Forbes: What Causes The Biggest Bad Decisions


They happen when too many different parties have their interests aligned and complexity is too great.

Edward Conlon, 08.02.10, 03:36 PM EDT

Edward ConlonThe Challenger disaster has become standard at business schools for showing how big and important decisions in organizations can go terribly wrong. The major lesson from it is that even when decision processes are carefully planned and mapped out, a combination of business interests and uncertainty can conspire against making the right choice.

The Challenger launch probably wouldn’t have taken place had NASA followed the prescribed decision process it had used for every other manned space flight. On the morning of Jan. 28, 1986, the temperature at the launch site was in the low 30s, much colder than for previous launches. The cold threatened the effectiveness of critical seals designed to prevent the main rocket engines from igniting and exploding the attached fuel tank.

However there were special and compelling interests present. And along with a high degree of uncertainty, those interests conspired to push key decision makers to accept risks they would have otherwise avoided. Specifically, the engineering team at Morton Thiokol, the company that had designed and manufactured the rocket engine, recommended against launching at such a low temperature. They felt there was a significant chance the rubber seals would be too hard and therefore not function properly. Usually this no-go recommendation would have stopped the launch sequence.

But then business and political forces exerted themselves. For Morton Thiokol, there was the prospect of damaging its relationship with NASA if it called off the launch. For NASA there was congressional pressure to perform. And the White House had plans to showcase Christa McAuliffe, about to become the first teacher in space, during the upcoming State of the Union address.

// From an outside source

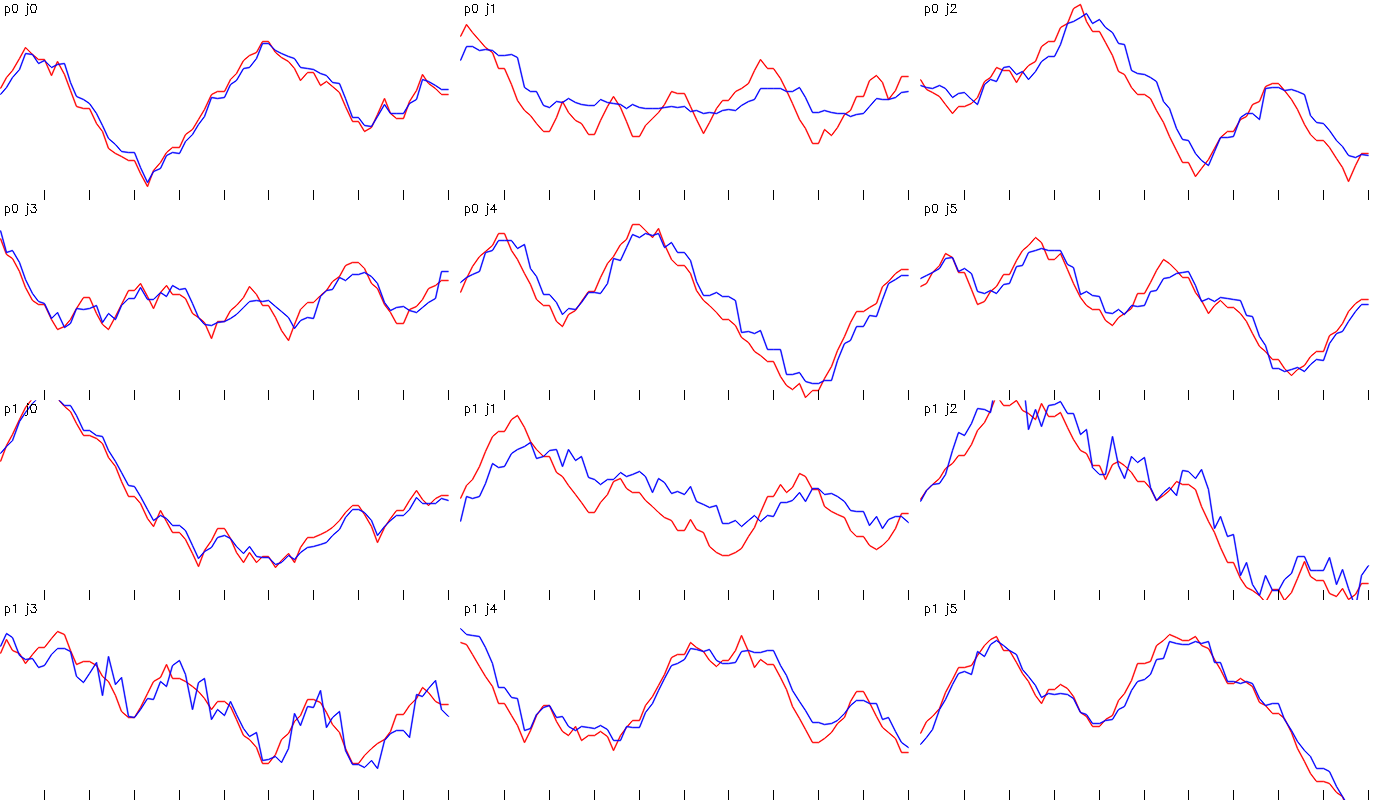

Although science supported the engineers’ recommendation not to launch, there wasn’t enough data about low-temperature launches to prove that the seals would fail. Consequently the no-go recommendation was reversed, and the countdown continued. Challenger spectacularly disintegrated 73 seconds after launch.

We are currently witnessing the consequences of two other decision failures that are eerily similar to the Challenger one. Both the subprime mortgage crisis and the Deepwater Horizon tragedy share the common elements of having compelling and aligned interests among their decision makers and the uncertainty that is inherent in novel circumstances. In both cases, those elements combined to lead to disaster.

In the case of the subprime mortgage crisis, the interests involved were threefold: a well-intentioned national policy of increasing the number of Americans owning homes; the opportunity created for investors to earn attractive returns by funding residential mortgages for those new homeowners; and the opportunity for financial businesses to create and market the mortgages to prospective homeowners and to package and sell the cash flow they created as investments.

Altogether these interests created a surge of activity selling new kinds of mortgages to new kinds of homeowners and packaging the mortgages as new kinds of investment vehicles. They also created a regulatory environment that wanted to support national policy as far as seemed reasonable.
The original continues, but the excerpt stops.